¡Esta sí que es Argentina!


Durante años, Viktor Orbán cultivó una imagen de hombre austero. El dirigente ultraderechista húngaro que se presentaba como defensor de la nación, enemigo de las élites globales y custodio de las tradiciones occidentales parecía habitar, al menos en el discurso, una especie de república de la sobriedad. Después vinieron las fotografías aéreas.

Las investigaciones periodísticas comenzaron a mostrar propiedades cada vez más difíciles de explicar. Residencias monumentales, complejos rurales que parecían pequeños principados, círculos empresariales florecientes y una geografía de privilegios que crecía alrededor del poder como la hiedra alrededor de un castillo.

La historia no es nueva. El poder suele desarrollar una particular alergia a la modestia. Lo novedoso es la creatividad que despliegan algunos dirigentes cuando llega el momento de explicar de dónde salió todo.

Orbán, según cuentan las crónicas europeas, al menos mantuvo cierta elegancia arquitectónica.

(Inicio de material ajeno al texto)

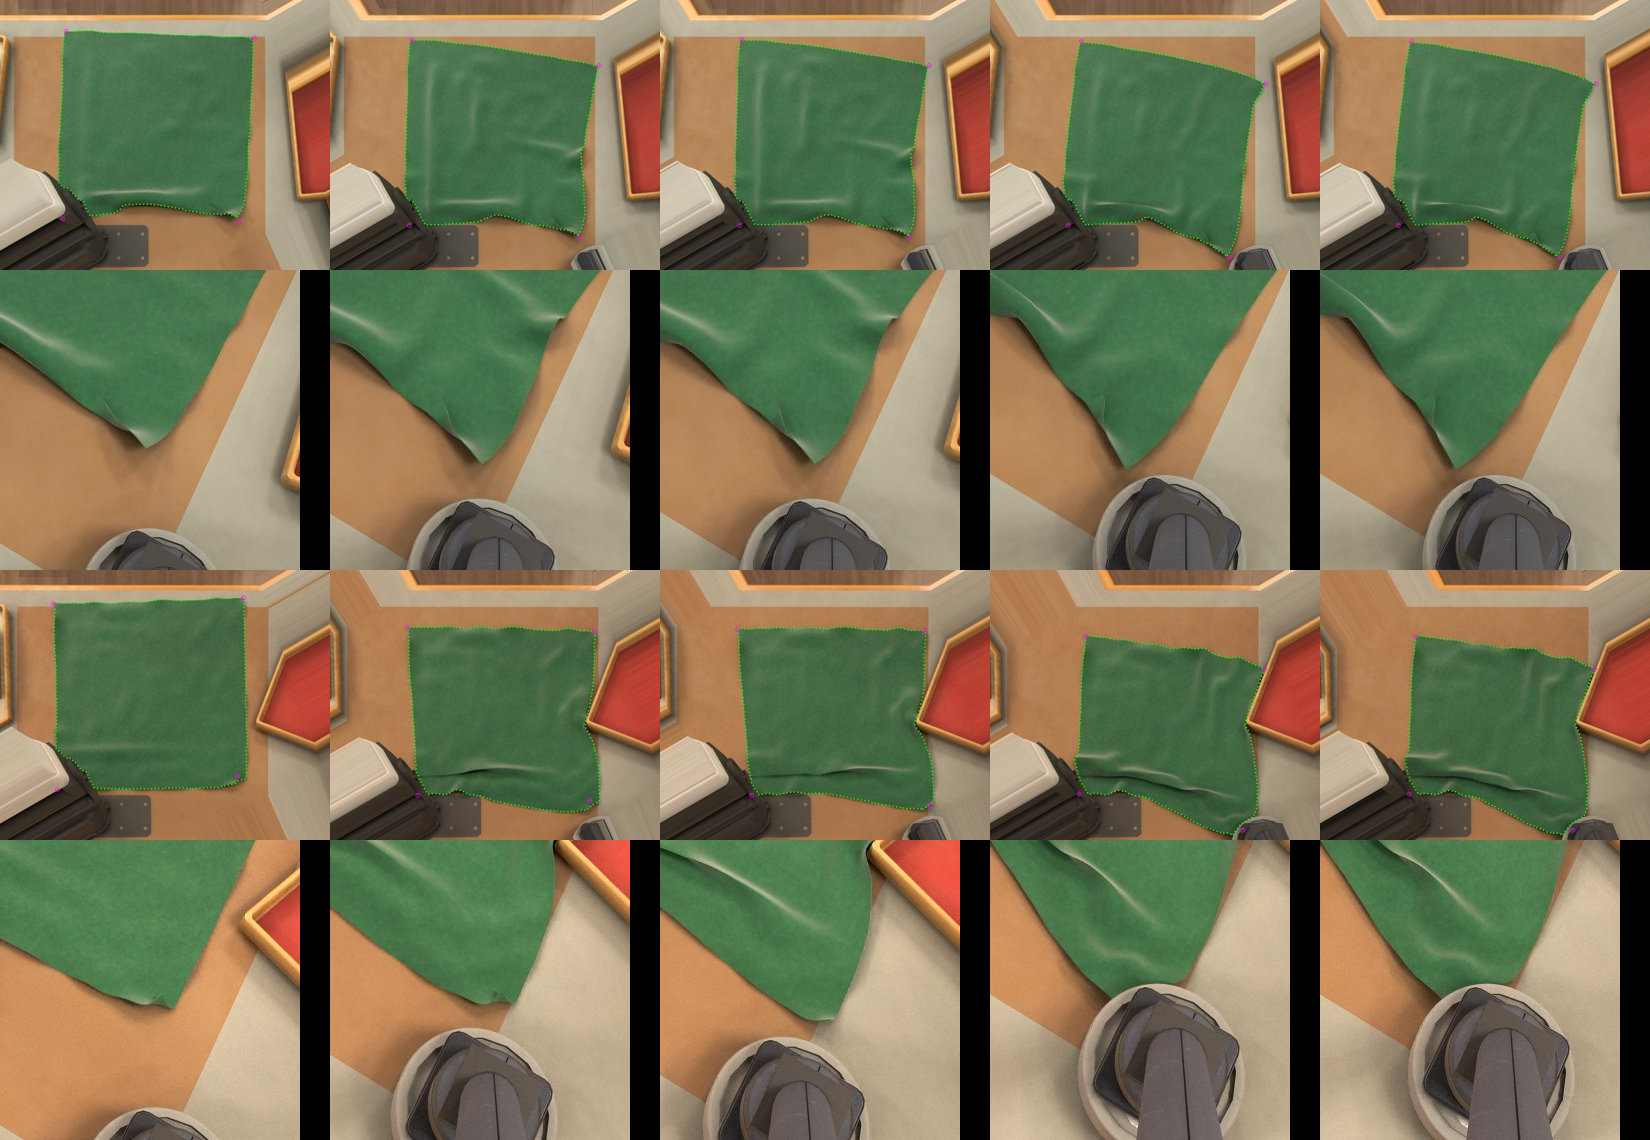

Hubo campos, mansiones, propiedades familiares, empresarios amigos y una estética del poder que intentó confundirse con el paisaje.

En cambio, de este lado del charco, los pichones de ultraderecha parecen haber optado por caminos más “minimalistas”. Entonces, mientras en Hungría las sospechas obligan a examinar hectáreas enteras, aquí basta con revisar la capacidad de almacenamiento de un dispositivo USB.

La reciente explicación patrimonial de Manuel Adorni, incorporando un pendrive que contendría criptomonedas adquiridas años atrás, constituye probablemente una innovación política de alcance internacional. El viejo continente produjo oligarcas, magnates y constructores de palacios. La nueva escuela libertaria produce archivos portátiles.

Es una adaptación a los tiempos conforme la escala tercermundista.

En su brillantez, Adorni habrá pensado: “¿Por qué ocultar una fortuna detrás de muros de piedra cuando puede guardarse en el bolsillo del pantalón?”. 

La ultraderecha internacional suele admirar a Orbán como quien contempla a un veterano y sabio general. Lo observan buscando recetas, fórmulas y métodos. Quieren reproducir su éxito político. Lo que quizá no advierten es que también están copiando una tradición mucho más antigua: la irresistible atracción que ejerce el poder sobre los bienes materiales.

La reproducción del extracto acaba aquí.